The discipline of guarding what the ear receives. Proverbs returns repeatedly to the theme: Bow down thine ear, and hear the words of the wise, and apply thine heart unto my knowledge (22:17); The hearing ear, and the seeing eye, the LORD hath made even both of them (20:12); He that turneth away his ear from hearing the law, even his prayer shall be abomination (28:9). The biblical ear is morally engaged: it can be heavy of hearing (Isa 6:10), uncircumcised (Jer 6:10), or quick to hear what edifies (James 1:19). Ear discipline involves both refusal (the ear that refuses to receive gossip, mockery, slander, corrupting voices) and active reception (the ear that trains itself to hear God, wisdom, godly rebuke without flinching). The Christian who has cultivated his ears can hear correction without collapsing; the Christian who has not cannot. Christ's repeated he that hath ears to hear, let him hear assumes that hearing is a moral capacity that some have cultivated and others have not.
EAR: The organ of hearing; figuratively, attention or willingness to hear; the second gateway of the soul.
1. The organ of hearing; the auditory apparatus. 2. The sense of hearing; attention. 3. Willingness to hear or listen. The disciplined ear refuses what defiles, welcomes what corrects, and tunes itself to the still small voice of God.
Proverbs 18:13 — "He who answers a matter before he hears it, it is folly and shame to him."
James 1:19 — "Let every man be swift to hear, slow to speak, slow to wrath."
Proverbs 15:31 — "The ear that hears the rebukes of life will abide among the wise."
Proverbs 17:4 — "An evildoer gives heed to false lips; a liar listens eagerly to a spiteful tongue."
Modern believers feast on podcasts, gossip, and outrage media without filter. Scripture treats the ear-gate as sacred — what we listen to forms what we love.
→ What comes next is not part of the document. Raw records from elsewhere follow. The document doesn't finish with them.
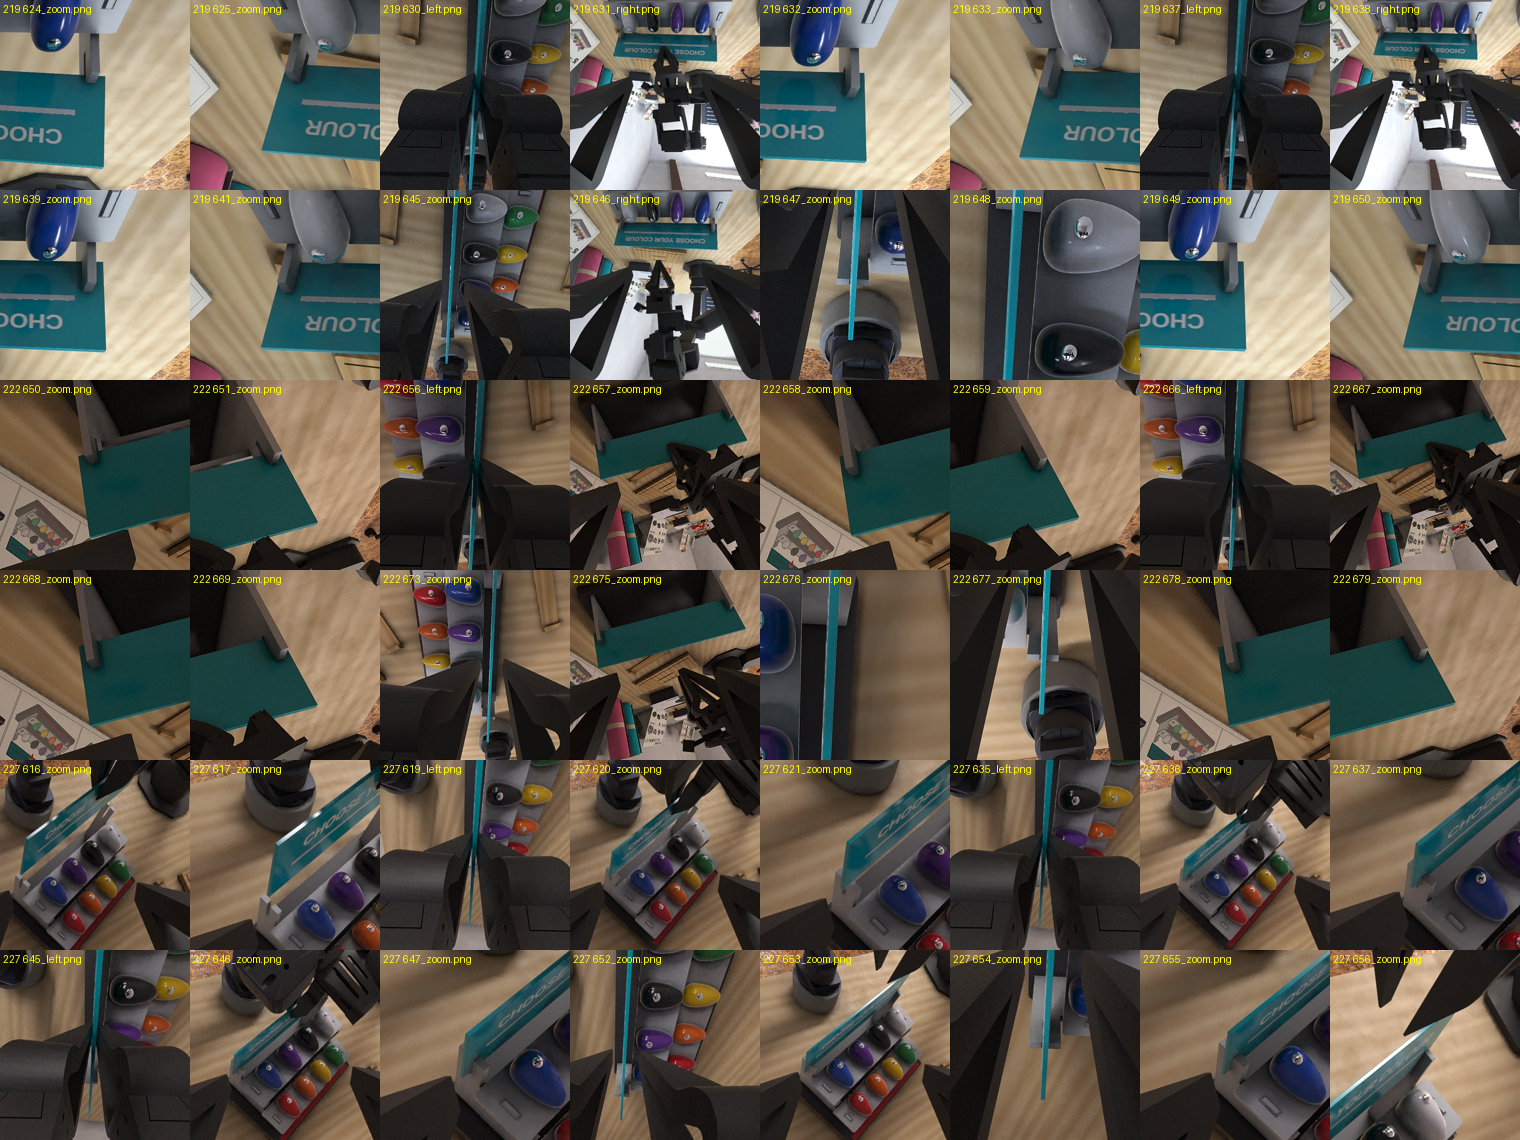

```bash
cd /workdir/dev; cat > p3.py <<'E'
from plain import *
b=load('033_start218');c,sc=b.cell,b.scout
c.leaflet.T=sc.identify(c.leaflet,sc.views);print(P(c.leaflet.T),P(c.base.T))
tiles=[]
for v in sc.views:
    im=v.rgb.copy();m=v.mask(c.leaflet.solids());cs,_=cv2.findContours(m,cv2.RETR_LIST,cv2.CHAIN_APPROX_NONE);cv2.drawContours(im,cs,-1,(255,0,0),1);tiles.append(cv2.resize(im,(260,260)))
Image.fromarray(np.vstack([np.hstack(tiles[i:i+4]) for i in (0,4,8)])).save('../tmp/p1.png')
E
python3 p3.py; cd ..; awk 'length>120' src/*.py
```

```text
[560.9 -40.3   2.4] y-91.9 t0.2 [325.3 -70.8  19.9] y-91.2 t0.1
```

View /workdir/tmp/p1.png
The ear has been deregulated. We listen to whatever is loudest, funniest, or most affirming — mockery dressed as commentary, slander dressed as news, lust dressed as romance. Proverbs warns that the liar listens eagerly to the spiteful tongue, yet we call this entertainment.
The disciplined ear is selective. It refuses gossip as readily as it refuses pornography. It welcomes the rebuke of the wise even when it stings. It tunes itself to Scripture, to sound preaching, to truthful counsel. The disciple who guards the ear-gate guards the heart's second door, and his loves grow ordered as his listening grows ordered.
Hebrew ozen (ear) and shama (to hear). Greek ous and akoue.
"Whatever you listen to long enough, you will defend."
"The liar finds his audience — refuse to be it."
"A welcomed rebuke is a wise ear's feast."